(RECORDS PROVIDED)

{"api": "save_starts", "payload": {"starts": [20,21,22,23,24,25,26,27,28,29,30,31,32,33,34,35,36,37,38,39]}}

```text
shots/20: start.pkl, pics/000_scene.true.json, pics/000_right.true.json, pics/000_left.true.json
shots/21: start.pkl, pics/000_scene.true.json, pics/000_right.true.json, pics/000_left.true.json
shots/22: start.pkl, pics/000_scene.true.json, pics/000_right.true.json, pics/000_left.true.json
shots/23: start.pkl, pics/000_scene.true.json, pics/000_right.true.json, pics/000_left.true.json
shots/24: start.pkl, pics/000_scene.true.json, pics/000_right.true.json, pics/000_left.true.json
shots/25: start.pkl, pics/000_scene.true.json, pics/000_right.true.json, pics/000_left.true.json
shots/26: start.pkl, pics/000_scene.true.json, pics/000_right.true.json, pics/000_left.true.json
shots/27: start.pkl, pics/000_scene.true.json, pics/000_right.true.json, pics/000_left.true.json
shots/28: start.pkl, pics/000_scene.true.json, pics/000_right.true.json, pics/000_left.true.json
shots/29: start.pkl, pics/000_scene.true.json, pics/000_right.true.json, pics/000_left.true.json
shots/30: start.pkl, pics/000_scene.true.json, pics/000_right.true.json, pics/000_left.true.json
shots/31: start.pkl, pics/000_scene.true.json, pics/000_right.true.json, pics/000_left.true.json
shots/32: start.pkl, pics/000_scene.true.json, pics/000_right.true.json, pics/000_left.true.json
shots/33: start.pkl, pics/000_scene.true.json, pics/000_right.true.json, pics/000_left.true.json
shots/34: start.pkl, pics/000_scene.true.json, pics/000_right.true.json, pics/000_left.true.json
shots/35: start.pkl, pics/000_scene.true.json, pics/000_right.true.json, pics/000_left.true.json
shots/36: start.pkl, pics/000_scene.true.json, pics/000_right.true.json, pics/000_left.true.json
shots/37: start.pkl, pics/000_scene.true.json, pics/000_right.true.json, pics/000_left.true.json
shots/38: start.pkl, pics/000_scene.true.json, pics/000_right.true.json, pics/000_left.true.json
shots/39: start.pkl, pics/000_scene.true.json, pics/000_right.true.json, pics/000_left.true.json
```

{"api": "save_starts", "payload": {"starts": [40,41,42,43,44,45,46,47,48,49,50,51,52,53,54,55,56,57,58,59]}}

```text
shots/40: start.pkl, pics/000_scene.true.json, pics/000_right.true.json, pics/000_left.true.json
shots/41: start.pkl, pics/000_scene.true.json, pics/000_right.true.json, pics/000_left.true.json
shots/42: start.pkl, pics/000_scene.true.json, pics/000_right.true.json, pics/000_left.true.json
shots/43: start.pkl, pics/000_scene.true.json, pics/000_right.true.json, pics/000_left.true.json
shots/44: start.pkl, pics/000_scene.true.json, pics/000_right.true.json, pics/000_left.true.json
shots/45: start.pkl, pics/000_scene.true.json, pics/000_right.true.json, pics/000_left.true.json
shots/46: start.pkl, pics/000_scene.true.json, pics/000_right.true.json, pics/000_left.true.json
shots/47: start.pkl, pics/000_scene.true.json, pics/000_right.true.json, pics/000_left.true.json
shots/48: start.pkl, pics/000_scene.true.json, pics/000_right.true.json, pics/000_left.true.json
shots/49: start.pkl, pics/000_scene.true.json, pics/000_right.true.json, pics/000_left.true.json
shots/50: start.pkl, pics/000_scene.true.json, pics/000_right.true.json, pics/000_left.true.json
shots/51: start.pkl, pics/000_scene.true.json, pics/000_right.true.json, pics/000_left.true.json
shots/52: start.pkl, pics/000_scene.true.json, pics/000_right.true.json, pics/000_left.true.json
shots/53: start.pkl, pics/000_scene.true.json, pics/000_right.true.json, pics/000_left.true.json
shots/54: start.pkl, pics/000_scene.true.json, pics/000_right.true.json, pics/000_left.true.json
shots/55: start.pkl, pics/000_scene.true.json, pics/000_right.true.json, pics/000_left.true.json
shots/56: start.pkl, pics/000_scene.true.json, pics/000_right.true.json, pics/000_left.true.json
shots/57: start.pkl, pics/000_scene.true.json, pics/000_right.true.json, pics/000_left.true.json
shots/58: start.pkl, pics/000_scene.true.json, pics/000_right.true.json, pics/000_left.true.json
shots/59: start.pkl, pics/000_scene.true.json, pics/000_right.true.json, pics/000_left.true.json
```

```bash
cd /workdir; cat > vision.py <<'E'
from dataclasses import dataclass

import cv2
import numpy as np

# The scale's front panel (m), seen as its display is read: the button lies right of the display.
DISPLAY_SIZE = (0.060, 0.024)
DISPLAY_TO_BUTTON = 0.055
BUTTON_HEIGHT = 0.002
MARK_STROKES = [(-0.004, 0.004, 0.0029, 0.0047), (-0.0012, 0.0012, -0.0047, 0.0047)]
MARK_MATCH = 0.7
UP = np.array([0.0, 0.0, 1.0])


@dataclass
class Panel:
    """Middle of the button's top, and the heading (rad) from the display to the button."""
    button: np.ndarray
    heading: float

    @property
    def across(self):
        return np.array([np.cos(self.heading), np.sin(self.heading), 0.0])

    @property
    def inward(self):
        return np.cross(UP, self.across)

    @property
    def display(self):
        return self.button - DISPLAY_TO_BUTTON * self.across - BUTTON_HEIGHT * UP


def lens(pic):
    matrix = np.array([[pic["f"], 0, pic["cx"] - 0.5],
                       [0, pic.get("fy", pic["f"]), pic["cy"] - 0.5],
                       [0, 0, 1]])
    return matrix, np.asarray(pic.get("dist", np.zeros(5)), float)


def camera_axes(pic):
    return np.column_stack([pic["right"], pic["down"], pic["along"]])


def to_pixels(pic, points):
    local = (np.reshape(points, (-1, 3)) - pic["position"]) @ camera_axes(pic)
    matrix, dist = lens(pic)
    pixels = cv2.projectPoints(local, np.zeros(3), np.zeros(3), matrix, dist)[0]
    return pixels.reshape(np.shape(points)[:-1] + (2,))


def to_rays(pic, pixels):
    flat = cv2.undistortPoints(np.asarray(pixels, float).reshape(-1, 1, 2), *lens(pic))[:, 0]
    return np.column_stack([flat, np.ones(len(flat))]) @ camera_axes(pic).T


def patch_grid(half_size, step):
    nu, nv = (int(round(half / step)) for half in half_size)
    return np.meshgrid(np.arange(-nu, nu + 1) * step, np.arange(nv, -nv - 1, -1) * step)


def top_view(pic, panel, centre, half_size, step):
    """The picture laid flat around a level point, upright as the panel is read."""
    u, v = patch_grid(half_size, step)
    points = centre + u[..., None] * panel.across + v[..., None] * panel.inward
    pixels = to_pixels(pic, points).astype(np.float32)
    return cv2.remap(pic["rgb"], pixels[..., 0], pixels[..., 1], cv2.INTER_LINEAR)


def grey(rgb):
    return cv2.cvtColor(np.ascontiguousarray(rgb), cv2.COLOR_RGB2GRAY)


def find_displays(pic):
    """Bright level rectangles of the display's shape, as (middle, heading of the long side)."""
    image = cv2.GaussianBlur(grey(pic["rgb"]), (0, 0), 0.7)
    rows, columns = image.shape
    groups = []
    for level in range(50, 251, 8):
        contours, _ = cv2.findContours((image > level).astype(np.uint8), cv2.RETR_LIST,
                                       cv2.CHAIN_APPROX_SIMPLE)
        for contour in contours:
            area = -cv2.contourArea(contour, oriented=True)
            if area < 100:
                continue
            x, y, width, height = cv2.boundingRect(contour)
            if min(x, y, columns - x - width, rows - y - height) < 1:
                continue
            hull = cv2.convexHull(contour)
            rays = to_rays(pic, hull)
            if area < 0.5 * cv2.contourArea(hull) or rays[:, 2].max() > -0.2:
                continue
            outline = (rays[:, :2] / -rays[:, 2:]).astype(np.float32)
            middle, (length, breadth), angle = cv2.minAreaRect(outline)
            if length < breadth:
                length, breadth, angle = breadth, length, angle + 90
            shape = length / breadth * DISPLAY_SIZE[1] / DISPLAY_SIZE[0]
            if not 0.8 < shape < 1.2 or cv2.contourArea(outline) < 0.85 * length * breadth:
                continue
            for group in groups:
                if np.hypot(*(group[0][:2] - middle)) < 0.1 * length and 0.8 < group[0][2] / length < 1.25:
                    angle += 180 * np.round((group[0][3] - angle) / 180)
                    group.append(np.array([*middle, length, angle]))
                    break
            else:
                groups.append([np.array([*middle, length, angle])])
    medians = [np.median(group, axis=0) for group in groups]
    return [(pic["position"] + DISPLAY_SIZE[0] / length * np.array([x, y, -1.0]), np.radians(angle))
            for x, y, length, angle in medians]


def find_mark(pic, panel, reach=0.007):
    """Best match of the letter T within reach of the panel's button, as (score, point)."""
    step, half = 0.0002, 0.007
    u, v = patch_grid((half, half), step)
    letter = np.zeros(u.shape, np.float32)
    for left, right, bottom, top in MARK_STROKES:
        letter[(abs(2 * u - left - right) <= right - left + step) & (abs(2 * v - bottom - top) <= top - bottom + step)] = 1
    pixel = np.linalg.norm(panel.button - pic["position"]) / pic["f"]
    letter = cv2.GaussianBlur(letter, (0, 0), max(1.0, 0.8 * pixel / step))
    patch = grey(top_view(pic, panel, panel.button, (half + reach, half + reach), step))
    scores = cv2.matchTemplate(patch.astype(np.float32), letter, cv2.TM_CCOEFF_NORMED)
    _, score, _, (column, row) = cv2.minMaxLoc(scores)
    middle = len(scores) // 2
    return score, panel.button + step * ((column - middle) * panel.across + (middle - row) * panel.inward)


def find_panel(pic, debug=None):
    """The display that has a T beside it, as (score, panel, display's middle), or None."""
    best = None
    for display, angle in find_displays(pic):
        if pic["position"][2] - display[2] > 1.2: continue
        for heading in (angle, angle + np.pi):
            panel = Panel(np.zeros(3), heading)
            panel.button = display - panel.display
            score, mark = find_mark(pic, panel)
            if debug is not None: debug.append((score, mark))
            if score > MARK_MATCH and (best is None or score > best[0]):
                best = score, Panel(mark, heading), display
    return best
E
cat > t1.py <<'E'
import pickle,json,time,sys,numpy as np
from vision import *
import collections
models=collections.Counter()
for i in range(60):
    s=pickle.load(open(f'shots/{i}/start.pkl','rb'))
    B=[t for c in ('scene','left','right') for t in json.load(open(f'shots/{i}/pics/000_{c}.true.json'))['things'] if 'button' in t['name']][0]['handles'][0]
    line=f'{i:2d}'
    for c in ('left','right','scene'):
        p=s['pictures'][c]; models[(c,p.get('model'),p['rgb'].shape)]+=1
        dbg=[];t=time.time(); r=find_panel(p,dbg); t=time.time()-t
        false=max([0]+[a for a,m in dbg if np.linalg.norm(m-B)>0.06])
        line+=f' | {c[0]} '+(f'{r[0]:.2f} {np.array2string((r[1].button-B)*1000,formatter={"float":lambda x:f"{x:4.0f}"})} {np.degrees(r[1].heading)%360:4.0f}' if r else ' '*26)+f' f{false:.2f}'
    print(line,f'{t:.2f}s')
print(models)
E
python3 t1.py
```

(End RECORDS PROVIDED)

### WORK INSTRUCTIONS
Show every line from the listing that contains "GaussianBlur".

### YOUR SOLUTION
    image = cv2.GaussianBlur(grey(pic["rgb"]), (0, 0), 0.7)
    letter = cv2.GaussianBlur(letter, (0, 0), max(1.0, 0.8 * pixel / step))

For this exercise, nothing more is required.